Thursday, April 24, 2008

White House Confirms that Israel Destroyed North Korean-equipped Nuclear Weapons Facility in Syria Last September

The truth finally did out, and now we no longer have to ferret it out from Syrian denials, as Dry Bones recommended back on September 24, 2007.

As reported in this blog in September and October 2007, on September 6, 2007, the Israeli Air Force, guided by Israeli commandos on the ground in Syria, destroyed a Syrian nuclear weapons facility under construction, which had been equipped and manned by North Korea.

At the time, some analysts, notably Obama campaign advisor Joseph Cirincione, questioned whether the destroyed structure actually had been a nuclear weapons facility. "This story is nonsense," Obama's adviser on nuclear threats told Foreign Policy magazine's blog. [For more on this angle, see Power Line.]

Today, the White House Press Secretary announced:

"Until Sept. 6, 2007, the Syrian regime was building a covert nuclear reactor in its eastern desert capable of producing plutonium. We are convinced, based on a variety of information, that North Korea assisted Syria’s covert nuclear activities. We have good reason to believe that reactor, which was damaged beyond repair on Sept. 6 of last year, was not intended for peaceful purposes. Carefully hidden from view, the reactor was not configured for such purposes. In defiance of its international obligations, Syria did not inform the International Atomic Energy Agency (IAEA) of the construction of the reactor, and, after it was destroyed, the regime moved quickly to bury evidence of its existence. This cover-up only served to reinforce our confidence that this reactor was not intended for peaceful activities."

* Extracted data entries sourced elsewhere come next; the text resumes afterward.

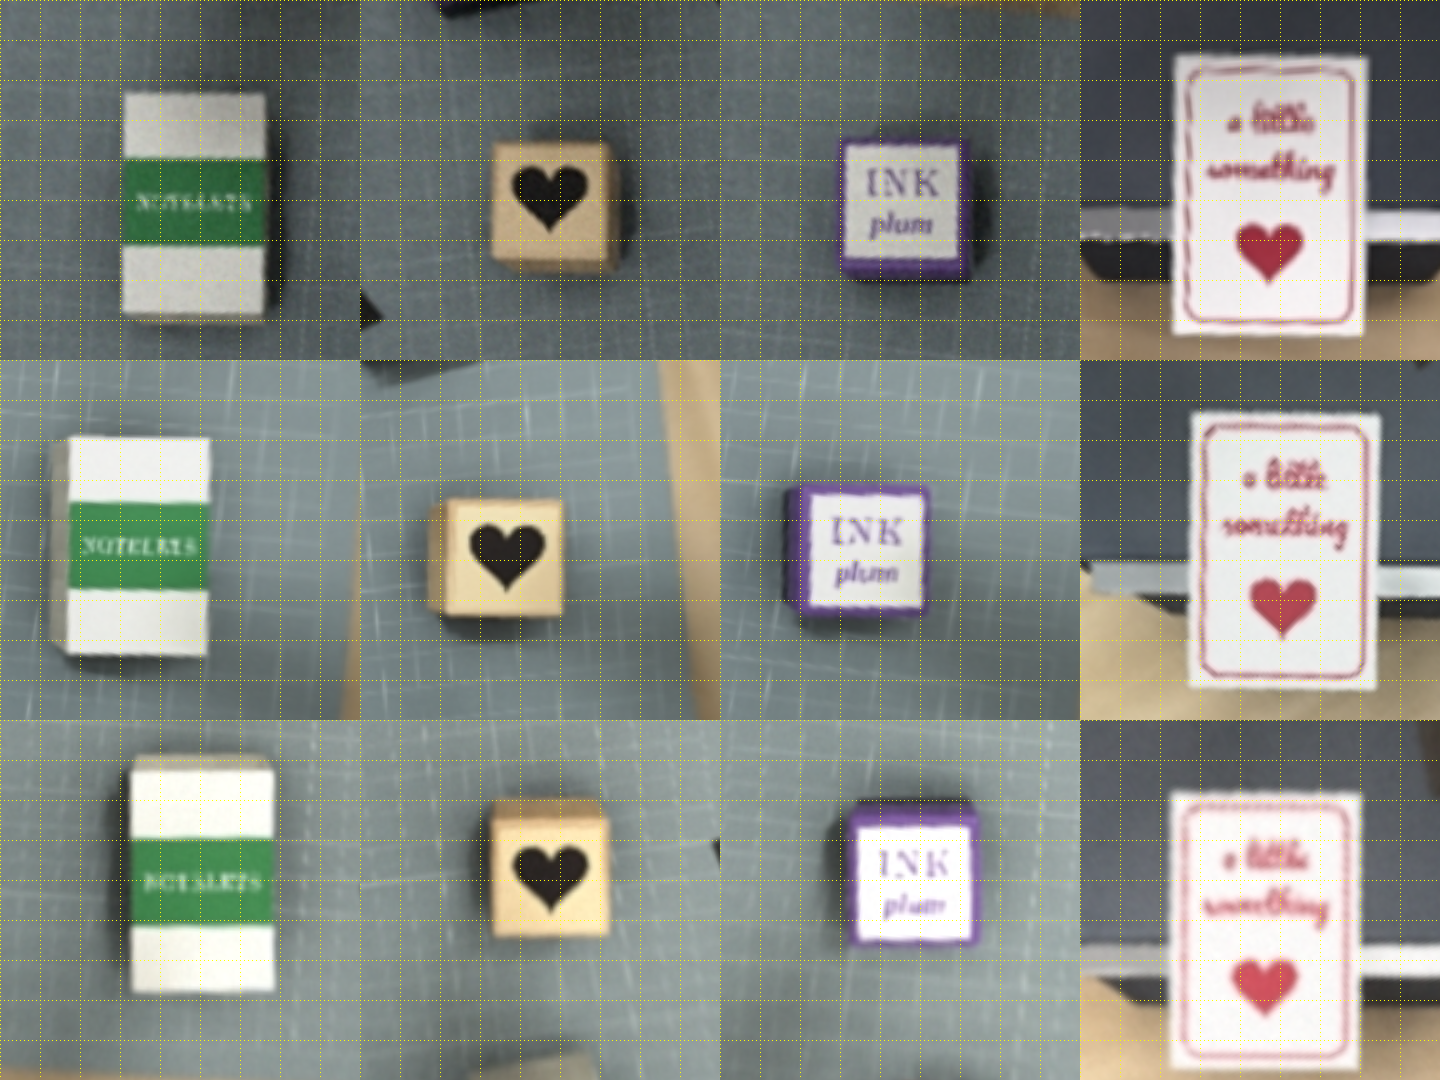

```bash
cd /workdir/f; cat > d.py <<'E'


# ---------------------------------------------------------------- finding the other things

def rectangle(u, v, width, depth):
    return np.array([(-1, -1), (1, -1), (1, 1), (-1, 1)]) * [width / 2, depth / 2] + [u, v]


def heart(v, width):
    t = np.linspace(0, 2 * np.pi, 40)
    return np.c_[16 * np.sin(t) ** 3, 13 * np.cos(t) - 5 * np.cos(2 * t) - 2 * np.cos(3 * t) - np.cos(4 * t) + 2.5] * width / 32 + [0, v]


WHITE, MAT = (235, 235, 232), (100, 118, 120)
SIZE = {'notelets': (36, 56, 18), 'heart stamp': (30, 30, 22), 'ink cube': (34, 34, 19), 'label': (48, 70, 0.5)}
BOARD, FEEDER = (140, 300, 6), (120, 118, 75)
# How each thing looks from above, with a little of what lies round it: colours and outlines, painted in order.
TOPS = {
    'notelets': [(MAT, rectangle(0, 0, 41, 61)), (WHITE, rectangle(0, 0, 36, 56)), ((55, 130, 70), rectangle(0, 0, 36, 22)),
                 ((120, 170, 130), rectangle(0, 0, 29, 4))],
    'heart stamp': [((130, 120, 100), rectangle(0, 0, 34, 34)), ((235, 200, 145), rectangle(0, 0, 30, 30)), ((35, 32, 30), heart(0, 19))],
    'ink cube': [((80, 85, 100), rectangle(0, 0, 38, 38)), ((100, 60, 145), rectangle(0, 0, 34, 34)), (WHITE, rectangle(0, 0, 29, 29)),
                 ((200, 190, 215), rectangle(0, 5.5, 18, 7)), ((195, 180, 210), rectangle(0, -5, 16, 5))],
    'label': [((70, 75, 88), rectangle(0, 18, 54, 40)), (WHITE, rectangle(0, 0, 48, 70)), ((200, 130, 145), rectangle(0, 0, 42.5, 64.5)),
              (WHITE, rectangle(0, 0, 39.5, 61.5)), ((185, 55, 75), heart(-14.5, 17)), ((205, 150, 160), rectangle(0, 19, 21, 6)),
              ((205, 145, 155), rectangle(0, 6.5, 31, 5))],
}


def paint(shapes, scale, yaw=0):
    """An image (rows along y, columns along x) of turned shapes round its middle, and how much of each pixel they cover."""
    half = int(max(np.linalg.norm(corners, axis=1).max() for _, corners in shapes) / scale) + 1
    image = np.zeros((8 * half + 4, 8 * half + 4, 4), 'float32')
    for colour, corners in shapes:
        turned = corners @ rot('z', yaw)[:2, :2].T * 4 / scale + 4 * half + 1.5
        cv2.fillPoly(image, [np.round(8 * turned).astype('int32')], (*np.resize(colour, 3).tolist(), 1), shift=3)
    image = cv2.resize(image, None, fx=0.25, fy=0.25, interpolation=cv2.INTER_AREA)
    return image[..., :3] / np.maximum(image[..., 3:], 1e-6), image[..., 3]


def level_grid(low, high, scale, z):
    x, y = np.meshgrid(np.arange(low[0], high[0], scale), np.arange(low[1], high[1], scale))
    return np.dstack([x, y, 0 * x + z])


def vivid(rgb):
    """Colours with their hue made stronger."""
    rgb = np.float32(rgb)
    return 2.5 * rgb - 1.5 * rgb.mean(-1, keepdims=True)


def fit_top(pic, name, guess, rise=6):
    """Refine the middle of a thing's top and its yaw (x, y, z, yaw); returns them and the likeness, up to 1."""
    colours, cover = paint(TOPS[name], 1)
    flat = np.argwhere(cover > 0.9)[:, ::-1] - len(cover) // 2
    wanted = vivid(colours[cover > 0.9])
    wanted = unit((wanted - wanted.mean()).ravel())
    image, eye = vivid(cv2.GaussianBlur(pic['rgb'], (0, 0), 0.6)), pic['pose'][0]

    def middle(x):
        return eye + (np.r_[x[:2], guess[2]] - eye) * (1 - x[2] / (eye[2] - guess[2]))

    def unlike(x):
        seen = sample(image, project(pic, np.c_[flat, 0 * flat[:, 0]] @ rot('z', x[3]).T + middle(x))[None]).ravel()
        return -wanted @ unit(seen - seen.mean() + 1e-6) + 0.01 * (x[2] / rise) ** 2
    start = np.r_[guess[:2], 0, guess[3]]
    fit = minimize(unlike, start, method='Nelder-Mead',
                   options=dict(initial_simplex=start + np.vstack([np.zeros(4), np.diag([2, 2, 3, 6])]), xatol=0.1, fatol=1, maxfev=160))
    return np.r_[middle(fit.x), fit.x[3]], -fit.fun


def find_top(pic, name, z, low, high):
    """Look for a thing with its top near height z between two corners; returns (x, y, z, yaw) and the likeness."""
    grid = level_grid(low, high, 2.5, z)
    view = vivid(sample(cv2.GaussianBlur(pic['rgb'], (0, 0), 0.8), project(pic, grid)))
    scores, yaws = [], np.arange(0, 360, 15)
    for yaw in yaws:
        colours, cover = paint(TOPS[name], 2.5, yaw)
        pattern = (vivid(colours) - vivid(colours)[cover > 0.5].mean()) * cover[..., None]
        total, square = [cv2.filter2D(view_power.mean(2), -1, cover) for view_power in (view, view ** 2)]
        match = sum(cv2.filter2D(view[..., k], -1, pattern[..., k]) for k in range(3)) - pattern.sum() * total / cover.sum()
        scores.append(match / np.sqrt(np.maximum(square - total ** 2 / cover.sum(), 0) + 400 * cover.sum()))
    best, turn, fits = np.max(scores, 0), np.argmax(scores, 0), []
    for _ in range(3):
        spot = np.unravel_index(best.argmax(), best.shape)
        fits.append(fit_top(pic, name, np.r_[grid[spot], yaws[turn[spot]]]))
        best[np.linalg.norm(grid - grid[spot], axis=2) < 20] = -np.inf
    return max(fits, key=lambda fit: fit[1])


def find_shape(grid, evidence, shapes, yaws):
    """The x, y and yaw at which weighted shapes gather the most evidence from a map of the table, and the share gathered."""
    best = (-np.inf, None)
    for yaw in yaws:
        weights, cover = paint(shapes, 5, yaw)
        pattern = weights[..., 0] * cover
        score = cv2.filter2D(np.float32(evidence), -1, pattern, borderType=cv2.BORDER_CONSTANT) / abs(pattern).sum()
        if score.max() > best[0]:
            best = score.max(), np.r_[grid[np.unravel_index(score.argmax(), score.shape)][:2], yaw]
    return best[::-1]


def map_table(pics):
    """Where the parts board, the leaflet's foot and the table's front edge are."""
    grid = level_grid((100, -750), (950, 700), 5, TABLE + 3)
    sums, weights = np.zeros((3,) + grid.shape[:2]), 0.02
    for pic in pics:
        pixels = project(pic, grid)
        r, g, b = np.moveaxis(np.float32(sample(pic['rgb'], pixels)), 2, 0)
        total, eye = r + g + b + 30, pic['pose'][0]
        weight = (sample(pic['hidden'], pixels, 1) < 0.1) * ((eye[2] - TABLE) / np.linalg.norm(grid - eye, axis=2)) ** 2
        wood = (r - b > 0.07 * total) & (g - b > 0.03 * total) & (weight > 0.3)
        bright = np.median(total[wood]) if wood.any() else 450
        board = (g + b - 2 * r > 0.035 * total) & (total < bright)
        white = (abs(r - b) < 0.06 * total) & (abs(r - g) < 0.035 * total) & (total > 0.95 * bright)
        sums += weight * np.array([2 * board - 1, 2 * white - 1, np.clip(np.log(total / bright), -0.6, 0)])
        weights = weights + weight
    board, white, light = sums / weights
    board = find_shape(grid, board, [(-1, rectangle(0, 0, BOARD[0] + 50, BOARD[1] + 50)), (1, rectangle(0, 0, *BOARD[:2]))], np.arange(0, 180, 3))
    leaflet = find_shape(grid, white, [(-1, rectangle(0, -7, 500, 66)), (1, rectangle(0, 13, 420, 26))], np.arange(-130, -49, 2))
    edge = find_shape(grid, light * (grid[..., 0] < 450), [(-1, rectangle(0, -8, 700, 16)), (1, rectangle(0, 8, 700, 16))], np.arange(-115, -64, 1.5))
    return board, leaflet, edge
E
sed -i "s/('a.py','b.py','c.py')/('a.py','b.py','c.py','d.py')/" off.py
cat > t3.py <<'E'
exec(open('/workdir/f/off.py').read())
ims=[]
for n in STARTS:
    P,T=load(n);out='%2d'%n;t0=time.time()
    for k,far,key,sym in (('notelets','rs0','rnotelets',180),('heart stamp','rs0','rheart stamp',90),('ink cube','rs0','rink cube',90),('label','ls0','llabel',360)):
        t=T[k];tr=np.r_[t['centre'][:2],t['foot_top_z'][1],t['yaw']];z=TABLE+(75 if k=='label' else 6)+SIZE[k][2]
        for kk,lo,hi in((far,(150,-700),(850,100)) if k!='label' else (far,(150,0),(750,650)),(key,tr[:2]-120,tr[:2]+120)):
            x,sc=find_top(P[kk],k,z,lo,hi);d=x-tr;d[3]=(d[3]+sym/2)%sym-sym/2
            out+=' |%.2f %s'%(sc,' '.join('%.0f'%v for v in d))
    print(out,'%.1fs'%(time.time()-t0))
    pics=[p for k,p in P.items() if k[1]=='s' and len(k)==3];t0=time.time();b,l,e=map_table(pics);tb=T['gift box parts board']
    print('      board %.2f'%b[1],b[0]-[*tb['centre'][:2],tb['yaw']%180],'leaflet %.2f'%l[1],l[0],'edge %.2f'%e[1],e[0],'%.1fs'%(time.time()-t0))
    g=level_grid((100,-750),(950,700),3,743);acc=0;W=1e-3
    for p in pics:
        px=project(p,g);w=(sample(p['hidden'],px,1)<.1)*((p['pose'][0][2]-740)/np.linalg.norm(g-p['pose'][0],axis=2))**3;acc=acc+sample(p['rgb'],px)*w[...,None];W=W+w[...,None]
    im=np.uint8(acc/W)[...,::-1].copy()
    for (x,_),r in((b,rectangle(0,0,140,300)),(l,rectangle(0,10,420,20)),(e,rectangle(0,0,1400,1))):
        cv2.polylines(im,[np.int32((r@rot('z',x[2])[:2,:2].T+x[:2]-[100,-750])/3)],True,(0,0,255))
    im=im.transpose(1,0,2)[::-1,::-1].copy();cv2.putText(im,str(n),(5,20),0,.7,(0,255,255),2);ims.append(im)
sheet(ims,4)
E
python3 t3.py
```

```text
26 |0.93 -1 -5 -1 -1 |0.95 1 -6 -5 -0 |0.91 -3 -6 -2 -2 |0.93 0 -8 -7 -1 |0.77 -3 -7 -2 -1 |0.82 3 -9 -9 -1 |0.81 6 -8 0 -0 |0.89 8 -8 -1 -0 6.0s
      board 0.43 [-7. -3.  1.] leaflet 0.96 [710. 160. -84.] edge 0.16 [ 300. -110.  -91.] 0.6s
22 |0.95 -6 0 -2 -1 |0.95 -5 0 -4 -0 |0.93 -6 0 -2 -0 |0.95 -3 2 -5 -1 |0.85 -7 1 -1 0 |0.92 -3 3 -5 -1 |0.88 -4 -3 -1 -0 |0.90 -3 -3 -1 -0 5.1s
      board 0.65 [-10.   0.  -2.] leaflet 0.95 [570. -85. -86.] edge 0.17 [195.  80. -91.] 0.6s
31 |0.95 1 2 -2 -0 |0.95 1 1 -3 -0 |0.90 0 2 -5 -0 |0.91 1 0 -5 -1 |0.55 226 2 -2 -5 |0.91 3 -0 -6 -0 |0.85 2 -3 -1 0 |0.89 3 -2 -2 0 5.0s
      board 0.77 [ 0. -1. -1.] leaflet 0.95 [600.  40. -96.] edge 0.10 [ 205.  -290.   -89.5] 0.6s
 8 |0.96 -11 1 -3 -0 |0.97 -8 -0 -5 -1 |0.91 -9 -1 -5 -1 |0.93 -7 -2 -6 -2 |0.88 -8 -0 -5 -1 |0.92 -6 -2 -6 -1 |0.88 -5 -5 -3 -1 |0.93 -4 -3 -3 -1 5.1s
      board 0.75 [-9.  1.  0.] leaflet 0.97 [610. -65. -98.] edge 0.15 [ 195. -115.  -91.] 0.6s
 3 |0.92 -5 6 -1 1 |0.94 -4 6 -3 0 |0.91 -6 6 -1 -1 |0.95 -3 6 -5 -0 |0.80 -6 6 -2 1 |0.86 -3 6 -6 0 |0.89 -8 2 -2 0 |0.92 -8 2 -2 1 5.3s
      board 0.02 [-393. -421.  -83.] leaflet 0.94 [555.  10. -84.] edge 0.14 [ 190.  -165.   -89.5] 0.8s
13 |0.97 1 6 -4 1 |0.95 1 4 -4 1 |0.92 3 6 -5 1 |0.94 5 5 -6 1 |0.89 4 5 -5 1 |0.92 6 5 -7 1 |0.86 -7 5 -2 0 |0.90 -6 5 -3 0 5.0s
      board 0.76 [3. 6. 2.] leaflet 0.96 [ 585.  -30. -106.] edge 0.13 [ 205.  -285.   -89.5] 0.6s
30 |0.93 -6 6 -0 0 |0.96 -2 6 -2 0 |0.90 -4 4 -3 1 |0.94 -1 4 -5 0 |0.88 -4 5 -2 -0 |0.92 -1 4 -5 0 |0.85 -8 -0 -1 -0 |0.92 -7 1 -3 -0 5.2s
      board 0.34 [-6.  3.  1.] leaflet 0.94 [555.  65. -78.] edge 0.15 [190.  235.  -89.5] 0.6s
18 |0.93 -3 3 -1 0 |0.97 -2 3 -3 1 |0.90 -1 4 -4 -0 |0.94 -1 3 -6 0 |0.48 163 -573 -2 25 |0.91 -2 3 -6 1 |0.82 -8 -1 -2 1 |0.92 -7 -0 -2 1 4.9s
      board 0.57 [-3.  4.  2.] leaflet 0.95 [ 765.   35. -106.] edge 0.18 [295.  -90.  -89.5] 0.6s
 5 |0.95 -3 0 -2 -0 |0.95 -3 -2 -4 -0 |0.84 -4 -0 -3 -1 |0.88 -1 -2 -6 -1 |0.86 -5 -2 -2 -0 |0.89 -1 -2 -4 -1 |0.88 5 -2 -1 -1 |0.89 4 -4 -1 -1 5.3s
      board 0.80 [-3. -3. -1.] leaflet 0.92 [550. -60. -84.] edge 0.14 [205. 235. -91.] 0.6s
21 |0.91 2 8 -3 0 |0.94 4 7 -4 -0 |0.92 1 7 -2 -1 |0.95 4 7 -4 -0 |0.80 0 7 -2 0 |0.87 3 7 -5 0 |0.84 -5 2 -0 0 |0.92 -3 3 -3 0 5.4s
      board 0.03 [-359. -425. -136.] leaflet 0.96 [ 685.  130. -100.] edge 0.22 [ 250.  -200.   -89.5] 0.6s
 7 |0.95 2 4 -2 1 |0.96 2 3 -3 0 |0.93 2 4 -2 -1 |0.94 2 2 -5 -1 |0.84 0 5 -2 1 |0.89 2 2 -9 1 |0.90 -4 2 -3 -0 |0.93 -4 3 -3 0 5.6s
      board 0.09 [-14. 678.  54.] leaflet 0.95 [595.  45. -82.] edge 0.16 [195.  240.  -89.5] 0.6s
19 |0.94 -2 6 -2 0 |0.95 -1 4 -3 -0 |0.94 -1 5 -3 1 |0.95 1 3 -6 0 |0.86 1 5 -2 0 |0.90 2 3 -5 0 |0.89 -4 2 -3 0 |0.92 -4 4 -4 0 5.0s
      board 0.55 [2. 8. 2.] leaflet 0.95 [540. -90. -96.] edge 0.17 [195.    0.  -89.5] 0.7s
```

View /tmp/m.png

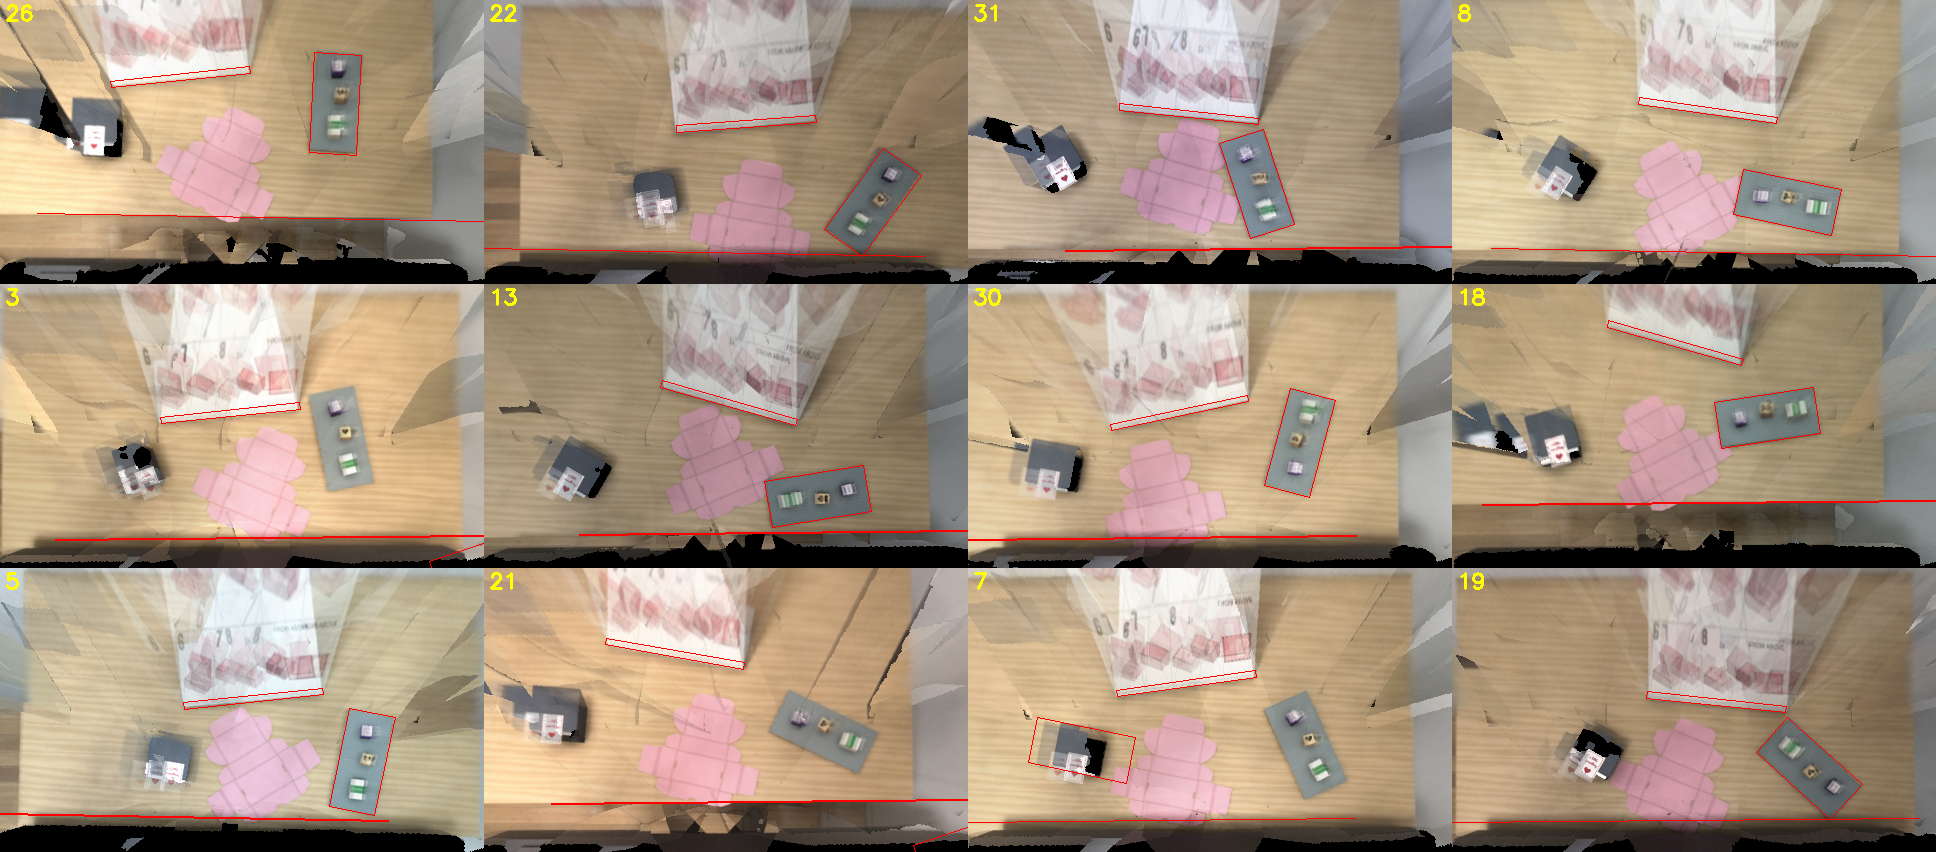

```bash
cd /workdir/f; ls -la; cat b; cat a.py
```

The Wall Street Journal was not impressed by the White House action. In a scathing editorial, the Journal questioned the commitment of the Bush Administration to stopping North Korean nuclear weapons development, and the proliferation of North Korean designed weapons programs. The editorial reads in part:

"Everyone who has looked at the incident has suspected as much [that Israel had destroyed a nuclear facility sold to Syria by North Korea], despite official refusals to talk about it. But the Administration's acknowledgment of it, even in classified briefings, makes its current stance toward North Korea seem odder than ever.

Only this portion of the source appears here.